In the stressed state when you’re low on the spectrum of health, you feel heavy and slow, and gain fat incredibly easily. But in the non-stressed state when you’re high on the spectrum of health, you feel light and agile, and can eat huge meals throughout the day without gaining any weight at all.
The solution to this is obvious: Lower your stress levels.
This often requires eating more food, which many dieters are reluctant to do. But if you focus on things like body temperature and the other markers of stress, you can slowly raise your food intake to reduce stress without gaining weight.
This is especially true for your carb intake, as your body is less adapted to eat carbs if you’ve been avoiding them for some time. Raise them to help reduce stress, but do it gradually.
Personally, I find that weight loss is completely effortless when my temperature is high, but next to impossible in a low temperature state, when under chronic stress.
End Stress Before It Ends You
Our bodies have adapted to handle stresses like escaping danger and dealing with famines, but not to the constant barrage of stress that happens in our modern lives.

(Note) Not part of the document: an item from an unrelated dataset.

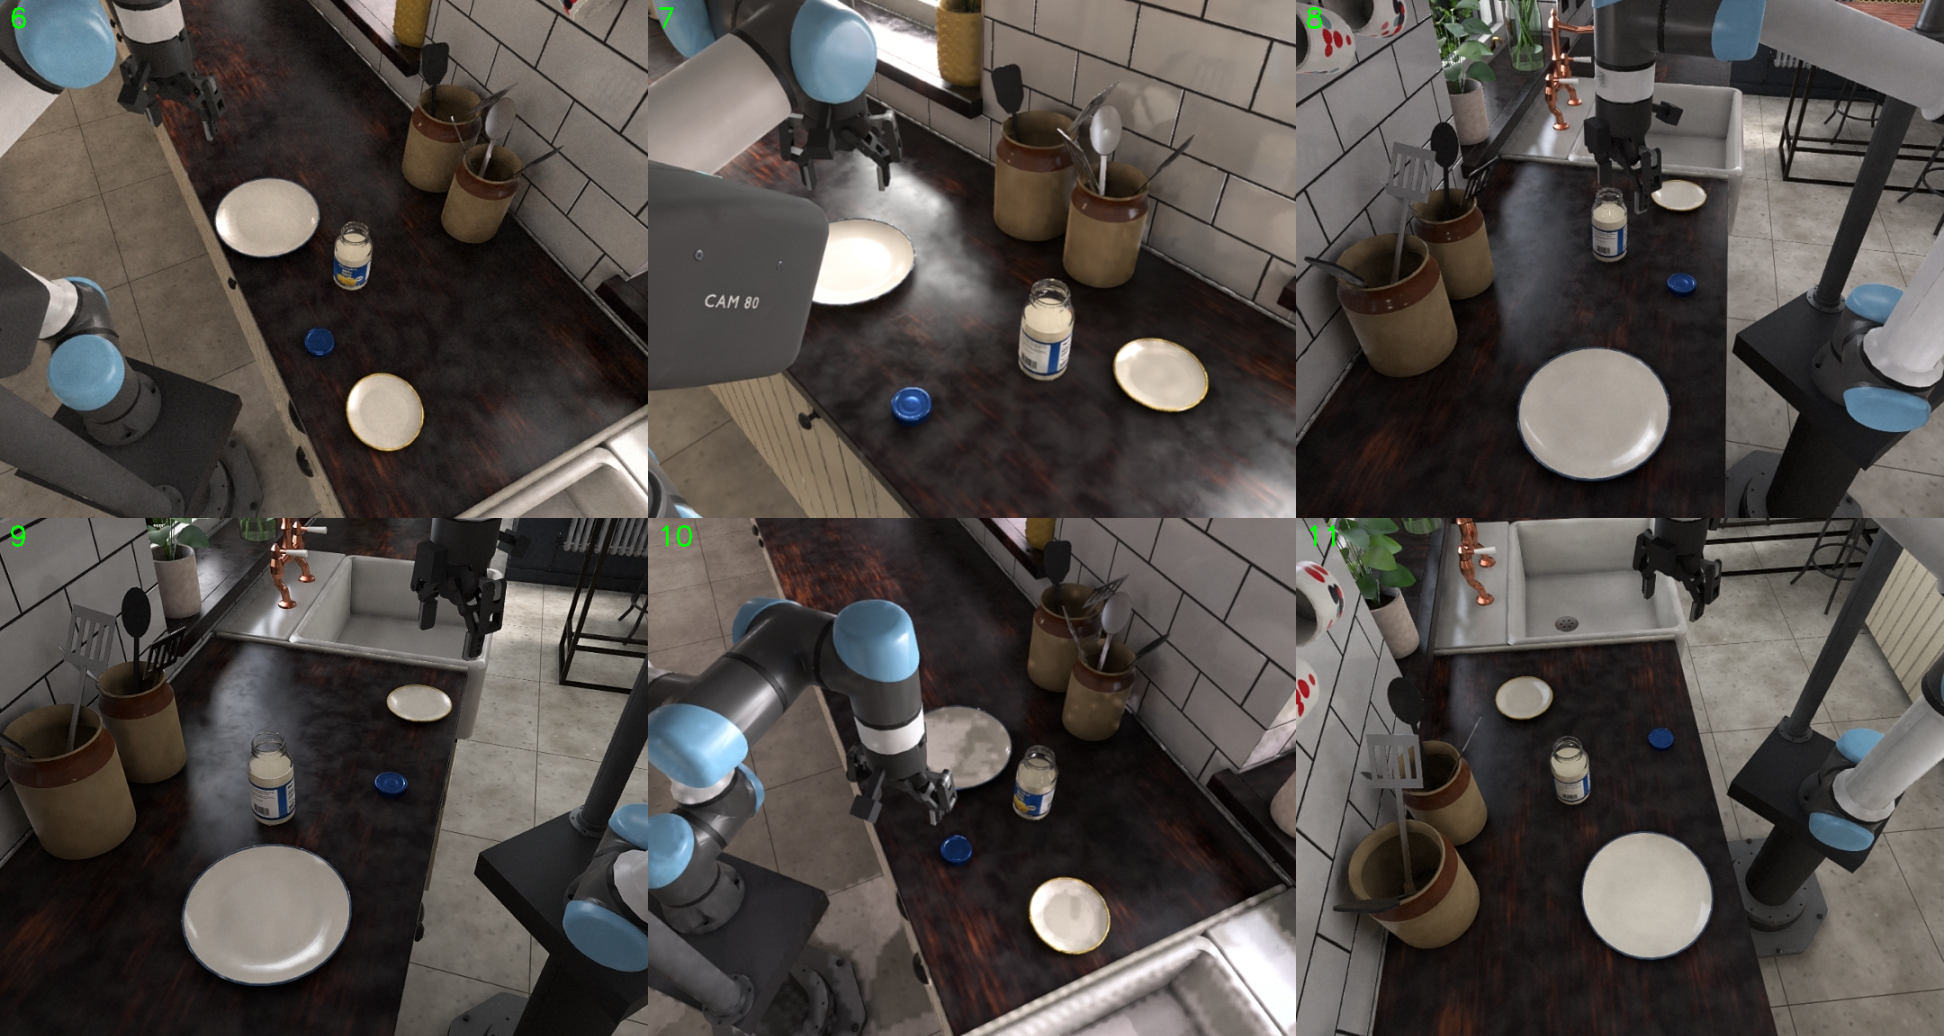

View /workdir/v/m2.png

This same stress system that helps us survive in the wild is now tearing us down when we allow ourselves to be chronically exposed to stresses from the environment, from our food, from our actions, from our friends and family, and even from our own minds.
It’s become so common that we’ve gotten used to living in this stressed state, as our bodies’ are continuing to be torn down.
That’s why these signs of hidden stress are so important.
Keep an eye out for:
- Cold Extremities
- Poor Body Temperature Patterns
- Dysregulated Sleep
- Brain Fog & Concentration Issues
- Poor Appetite & Weight Gain
The more aware of them you can become, the more power you have to stop them and fix the problem before it gets worse.